Долг перемещает его с одного корабля на другой — от хорошо собранных и отлаженных машин к машинам с длинным послужным списком всякой чертовщины, к лживым машинам, неспособным справляться со своей работой, к самозванцам с загадочными слабостями и причудами, к новым и еще непроверенным механизмам, недавно прибывшим с завода, к котлам, которые не желают давать пар, к редукционным клапанам, не умеющим понижать давление, к вспомогательным механизмам для дистилляции или освещения, которые зачастую создают проблемы куда серьезнее, чем те, которые они призваны решать. Ему приходится то и дело менять методы и приемы, проникать в самую душу каждого механизма, подгонять, заставлять, убеждать, сдерживать, рисковать и бросать вызов — в меру необходимости.
За ним стоят его честь и репутация, честь корабля и корабельных деспотов, а оправданий на флоте, как уже много раз было сказано, не существует. Если он не сможет справиться с одной из своих бесчисленных задач, он перережет всего один нерв корабельной жизни.

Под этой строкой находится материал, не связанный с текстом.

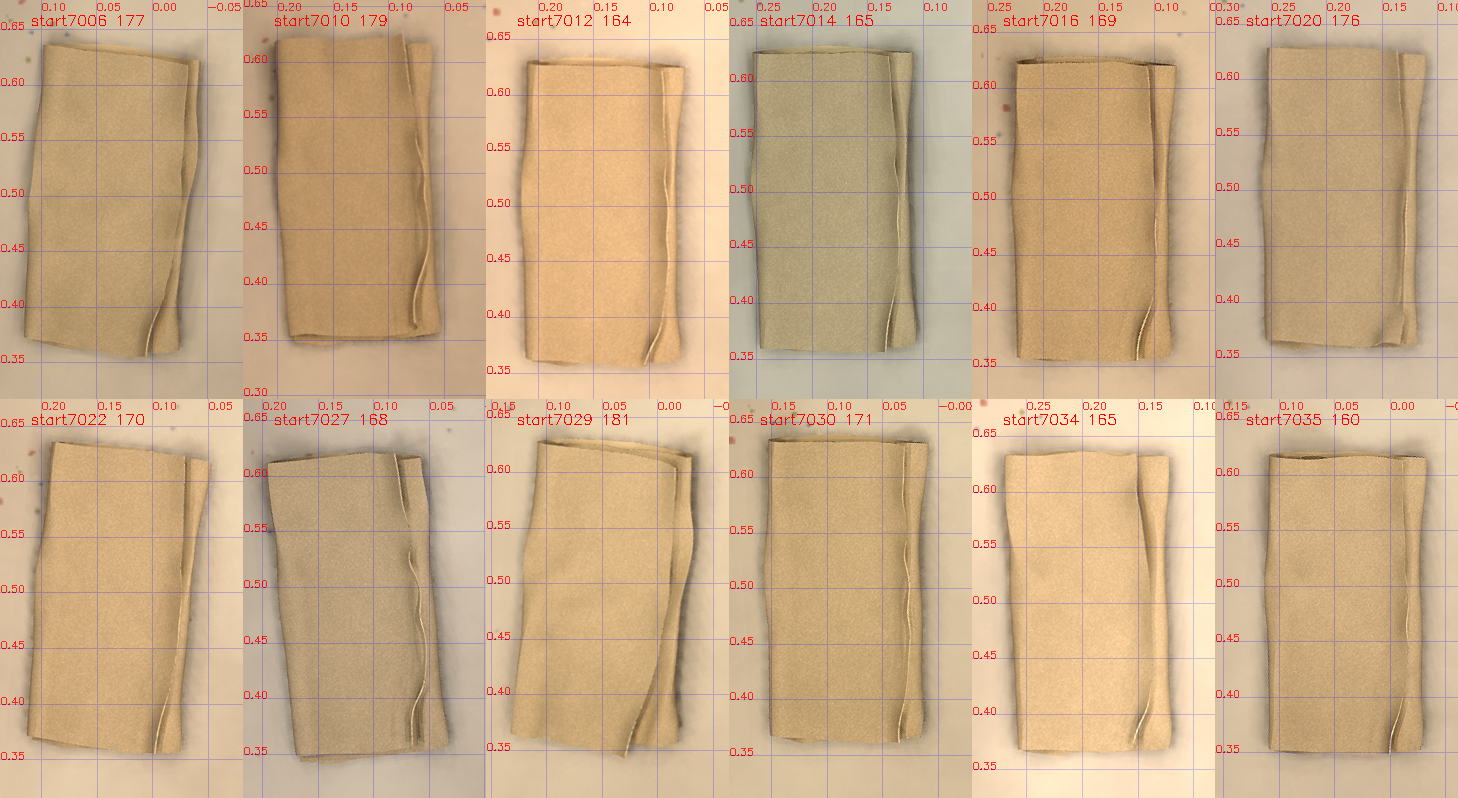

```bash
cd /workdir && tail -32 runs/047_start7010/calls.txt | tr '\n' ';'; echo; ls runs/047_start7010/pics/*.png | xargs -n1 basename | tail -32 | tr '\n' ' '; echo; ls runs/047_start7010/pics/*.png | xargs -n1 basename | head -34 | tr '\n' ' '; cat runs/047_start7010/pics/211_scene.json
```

Если же не справится со всеми, корабль умрет —— станет пленником волн, подарком для врага.
И насколько я знаю этих джентльменов, они бесконечно терпеливы, изобретательны и неторопливы. Одно дело — прежние дни, когда моряки упорно цеплялись за свои палки, веревки и куски холста, но новое поколение флота, взращенное в эпоху пара, знает, что они — главный вал всей системы.
Наш младший механик занимается машинами с самого их появления. Его обязанность — сделать так, чтобы любое требование с мостика выполнялось в течение пяти секунд. К этому идеалу стремятся и он, и его старший механик —черный потный демон во время вахты и тихий студент, изучающий инженерные дисциплины в часы редкого и краткого досуга.